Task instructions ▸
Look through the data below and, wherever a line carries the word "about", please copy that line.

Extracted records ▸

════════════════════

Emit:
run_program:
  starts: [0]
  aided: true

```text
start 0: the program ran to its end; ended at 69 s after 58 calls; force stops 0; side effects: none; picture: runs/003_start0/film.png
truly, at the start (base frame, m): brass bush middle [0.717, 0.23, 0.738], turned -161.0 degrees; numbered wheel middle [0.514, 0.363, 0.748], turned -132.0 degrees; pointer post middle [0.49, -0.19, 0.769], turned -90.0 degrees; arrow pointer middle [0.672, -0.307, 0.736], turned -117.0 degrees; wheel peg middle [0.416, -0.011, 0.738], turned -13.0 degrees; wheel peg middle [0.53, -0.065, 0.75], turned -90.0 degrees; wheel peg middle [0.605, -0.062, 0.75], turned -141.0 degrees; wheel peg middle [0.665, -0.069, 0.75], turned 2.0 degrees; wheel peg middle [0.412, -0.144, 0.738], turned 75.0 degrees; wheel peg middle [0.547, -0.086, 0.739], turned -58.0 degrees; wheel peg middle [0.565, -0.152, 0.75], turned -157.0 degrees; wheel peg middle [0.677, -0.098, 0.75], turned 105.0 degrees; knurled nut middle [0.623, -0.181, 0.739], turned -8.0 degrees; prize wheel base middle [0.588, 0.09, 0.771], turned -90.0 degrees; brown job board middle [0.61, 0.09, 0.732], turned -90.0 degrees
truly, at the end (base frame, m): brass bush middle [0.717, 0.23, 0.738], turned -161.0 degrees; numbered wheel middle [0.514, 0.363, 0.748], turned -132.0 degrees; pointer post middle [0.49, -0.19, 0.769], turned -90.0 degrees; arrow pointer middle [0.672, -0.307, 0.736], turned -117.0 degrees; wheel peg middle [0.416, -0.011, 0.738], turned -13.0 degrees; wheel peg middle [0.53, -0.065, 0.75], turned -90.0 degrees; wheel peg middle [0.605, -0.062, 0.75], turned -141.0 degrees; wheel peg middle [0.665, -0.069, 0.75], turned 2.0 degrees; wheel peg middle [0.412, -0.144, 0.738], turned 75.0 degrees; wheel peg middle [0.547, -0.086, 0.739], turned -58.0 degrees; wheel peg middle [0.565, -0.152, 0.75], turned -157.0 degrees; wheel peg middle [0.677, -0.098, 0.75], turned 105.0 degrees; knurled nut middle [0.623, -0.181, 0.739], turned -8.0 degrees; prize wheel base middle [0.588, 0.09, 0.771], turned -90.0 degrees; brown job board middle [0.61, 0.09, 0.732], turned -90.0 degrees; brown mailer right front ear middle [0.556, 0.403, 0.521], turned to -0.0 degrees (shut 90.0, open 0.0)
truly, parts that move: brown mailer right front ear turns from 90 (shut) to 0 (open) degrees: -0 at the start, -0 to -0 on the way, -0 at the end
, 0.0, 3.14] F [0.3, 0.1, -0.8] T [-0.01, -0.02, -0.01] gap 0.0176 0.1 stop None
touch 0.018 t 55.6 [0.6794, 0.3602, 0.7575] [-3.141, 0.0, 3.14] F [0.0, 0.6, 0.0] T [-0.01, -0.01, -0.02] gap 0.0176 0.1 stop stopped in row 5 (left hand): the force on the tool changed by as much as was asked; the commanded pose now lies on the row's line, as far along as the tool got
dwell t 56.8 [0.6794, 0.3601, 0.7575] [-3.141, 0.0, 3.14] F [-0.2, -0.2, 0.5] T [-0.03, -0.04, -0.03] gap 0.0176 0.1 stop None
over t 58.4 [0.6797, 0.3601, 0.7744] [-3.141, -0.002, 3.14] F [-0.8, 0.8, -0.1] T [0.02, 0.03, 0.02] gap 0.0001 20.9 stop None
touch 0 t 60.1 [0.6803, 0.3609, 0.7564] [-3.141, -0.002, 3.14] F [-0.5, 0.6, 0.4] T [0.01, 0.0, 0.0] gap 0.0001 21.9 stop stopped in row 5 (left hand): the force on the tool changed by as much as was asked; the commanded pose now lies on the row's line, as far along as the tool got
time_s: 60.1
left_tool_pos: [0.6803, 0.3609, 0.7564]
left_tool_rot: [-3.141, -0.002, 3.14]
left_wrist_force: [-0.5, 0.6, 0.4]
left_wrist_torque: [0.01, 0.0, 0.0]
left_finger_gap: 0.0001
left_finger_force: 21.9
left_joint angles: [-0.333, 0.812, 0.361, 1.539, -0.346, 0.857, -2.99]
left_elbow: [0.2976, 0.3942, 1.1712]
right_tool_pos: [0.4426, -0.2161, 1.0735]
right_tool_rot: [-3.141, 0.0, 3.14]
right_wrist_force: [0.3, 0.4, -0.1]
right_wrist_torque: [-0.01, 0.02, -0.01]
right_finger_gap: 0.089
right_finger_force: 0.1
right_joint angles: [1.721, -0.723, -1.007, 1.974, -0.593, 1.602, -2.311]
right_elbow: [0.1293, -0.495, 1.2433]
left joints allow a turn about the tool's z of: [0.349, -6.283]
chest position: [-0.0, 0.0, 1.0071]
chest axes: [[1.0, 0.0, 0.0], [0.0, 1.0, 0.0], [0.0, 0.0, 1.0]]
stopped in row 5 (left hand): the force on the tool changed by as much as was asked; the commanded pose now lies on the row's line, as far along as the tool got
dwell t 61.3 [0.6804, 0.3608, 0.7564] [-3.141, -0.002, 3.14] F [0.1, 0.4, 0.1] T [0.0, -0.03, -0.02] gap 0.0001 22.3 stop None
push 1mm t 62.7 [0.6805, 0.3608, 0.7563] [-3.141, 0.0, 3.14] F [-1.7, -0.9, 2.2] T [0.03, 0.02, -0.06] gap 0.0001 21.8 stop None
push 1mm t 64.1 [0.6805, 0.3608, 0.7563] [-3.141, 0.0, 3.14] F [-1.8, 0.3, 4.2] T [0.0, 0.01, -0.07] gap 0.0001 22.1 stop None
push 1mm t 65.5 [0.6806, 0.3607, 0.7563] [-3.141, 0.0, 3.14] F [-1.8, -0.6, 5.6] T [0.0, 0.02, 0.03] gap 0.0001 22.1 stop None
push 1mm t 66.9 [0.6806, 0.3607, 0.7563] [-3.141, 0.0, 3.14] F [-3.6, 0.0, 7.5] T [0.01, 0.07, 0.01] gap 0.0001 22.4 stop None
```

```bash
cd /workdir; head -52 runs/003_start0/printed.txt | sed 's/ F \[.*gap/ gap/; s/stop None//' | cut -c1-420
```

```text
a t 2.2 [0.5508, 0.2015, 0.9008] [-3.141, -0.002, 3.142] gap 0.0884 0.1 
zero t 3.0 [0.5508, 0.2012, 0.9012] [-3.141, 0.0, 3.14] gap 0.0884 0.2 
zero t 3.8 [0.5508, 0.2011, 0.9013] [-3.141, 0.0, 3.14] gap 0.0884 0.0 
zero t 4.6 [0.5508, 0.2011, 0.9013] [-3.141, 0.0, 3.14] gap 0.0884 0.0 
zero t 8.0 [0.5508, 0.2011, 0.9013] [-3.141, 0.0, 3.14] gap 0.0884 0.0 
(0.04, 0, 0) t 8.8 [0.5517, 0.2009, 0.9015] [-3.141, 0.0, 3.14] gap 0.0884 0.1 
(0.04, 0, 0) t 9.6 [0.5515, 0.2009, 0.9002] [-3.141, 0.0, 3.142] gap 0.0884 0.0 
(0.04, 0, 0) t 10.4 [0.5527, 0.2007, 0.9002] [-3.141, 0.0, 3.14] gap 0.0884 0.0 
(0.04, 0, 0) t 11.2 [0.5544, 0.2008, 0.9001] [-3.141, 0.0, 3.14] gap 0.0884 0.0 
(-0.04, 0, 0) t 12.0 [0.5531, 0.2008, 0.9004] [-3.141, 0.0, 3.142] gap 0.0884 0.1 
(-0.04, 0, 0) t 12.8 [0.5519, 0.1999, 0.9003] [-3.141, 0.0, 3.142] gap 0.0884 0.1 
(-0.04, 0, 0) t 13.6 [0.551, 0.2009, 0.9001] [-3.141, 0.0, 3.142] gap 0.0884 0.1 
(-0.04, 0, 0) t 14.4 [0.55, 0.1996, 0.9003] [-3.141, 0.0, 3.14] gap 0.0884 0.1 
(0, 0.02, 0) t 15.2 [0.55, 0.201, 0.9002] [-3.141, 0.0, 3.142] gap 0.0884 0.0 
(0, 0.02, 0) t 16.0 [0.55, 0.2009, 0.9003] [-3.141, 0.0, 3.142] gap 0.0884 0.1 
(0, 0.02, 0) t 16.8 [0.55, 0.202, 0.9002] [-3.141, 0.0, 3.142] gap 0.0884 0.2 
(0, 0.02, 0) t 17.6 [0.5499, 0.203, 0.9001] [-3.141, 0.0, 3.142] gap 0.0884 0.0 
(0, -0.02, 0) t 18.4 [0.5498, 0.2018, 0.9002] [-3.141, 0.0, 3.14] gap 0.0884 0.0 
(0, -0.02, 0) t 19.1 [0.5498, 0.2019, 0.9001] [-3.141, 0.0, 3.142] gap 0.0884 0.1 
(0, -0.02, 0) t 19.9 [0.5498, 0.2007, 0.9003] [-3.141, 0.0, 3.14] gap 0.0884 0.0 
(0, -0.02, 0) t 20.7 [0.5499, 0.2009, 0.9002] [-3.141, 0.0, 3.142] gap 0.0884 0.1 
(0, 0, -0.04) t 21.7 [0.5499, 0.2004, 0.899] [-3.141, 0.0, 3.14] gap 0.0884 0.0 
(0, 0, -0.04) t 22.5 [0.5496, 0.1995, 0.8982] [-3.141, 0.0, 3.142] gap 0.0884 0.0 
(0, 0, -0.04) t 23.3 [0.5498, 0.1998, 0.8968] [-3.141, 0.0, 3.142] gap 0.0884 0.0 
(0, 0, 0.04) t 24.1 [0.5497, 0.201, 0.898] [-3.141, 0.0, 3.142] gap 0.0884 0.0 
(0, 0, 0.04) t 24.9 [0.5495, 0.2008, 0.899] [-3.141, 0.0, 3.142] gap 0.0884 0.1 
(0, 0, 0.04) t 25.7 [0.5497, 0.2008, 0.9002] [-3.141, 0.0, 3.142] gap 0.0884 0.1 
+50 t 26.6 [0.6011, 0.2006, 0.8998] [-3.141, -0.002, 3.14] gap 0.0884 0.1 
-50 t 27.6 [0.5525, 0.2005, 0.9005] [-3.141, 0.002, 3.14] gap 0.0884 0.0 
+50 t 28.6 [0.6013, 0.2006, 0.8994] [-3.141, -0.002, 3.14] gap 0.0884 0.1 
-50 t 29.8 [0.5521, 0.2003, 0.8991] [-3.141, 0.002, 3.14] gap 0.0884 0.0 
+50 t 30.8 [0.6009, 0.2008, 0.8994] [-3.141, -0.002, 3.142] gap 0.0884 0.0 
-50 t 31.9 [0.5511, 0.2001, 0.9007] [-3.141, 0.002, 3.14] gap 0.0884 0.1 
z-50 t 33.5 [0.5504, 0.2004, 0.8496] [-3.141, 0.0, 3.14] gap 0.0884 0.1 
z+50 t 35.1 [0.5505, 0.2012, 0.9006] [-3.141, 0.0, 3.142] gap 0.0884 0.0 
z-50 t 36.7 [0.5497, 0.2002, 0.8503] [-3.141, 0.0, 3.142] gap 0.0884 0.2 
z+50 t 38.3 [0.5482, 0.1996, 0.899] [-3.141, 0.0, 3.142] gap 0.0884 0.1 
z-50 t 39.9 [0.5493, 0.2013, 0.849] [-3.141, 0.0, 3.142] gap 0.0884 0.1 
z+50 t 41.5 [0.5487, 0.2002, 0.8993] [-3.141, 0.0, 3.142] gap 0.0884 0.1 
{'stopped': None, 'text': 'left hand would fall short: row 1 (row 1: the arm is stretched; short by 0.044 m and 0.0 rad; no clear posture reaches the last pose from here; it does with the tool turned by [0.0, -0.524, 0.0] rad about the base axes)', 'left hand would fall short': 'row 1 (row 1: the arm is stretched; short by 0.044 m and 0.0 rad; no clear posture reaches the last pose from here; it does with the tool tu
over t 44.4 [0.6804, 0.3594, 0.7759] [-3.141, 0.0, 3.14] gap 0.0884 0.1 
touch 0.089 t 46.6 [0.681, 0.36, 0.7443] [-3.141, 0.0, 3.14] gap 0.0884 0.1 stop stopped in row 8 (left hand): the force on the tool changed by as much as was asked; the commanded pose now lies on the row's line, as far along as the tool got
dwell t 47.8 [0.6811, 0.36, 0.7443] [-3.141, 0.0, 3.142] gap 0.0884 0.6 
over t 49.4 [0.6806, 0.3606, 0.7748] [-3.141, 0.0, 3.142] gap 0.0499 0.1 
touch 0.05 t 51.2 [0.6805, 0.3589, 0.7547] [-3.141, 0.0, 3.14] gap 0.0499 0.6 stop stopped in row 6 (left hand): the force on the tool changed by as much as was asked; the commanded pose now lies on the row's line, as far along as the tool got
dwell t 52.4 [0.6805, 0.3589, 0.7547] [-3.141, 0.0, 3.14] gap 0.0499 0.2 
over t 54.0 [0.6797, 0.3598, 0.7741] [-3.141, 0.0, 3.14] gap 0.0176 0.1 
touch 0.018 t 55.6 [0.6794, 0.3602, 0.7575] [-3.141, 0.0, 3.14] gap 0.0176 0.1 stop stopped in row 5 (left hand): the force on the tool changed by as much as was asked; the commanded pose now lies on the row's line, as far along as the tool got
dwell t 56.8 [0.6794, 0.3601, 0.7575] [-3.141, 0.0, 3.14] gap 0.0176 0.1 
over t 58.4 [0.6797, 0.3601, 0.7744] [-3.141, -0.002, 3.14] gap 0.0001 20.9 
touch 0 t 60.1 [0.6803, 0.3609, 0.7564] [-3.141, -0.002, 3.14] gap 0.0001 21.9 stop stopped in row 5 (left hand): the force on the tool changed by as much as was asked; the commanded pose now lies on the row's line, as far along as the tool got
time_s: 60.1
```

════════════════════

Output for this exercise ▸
left joints allow a turn about the tool's z of: [0.349, -6.283]
{'stopped': None, 'text': 'left hand would fall short: row 1 (row 1: the arm is stretched; short by 0.044 m and 0.0 rad; no clear posture reaches the last pose from here; it does with the tool turned by [0.0, -0.524, 0.0] rad about the base axes)', 'left hand would fall short': 'row 1 (row 1: the arm is stretched; short by 0.044 m and 0.0 rad; no clear posture reaches the last pose from here; it does with the tool tu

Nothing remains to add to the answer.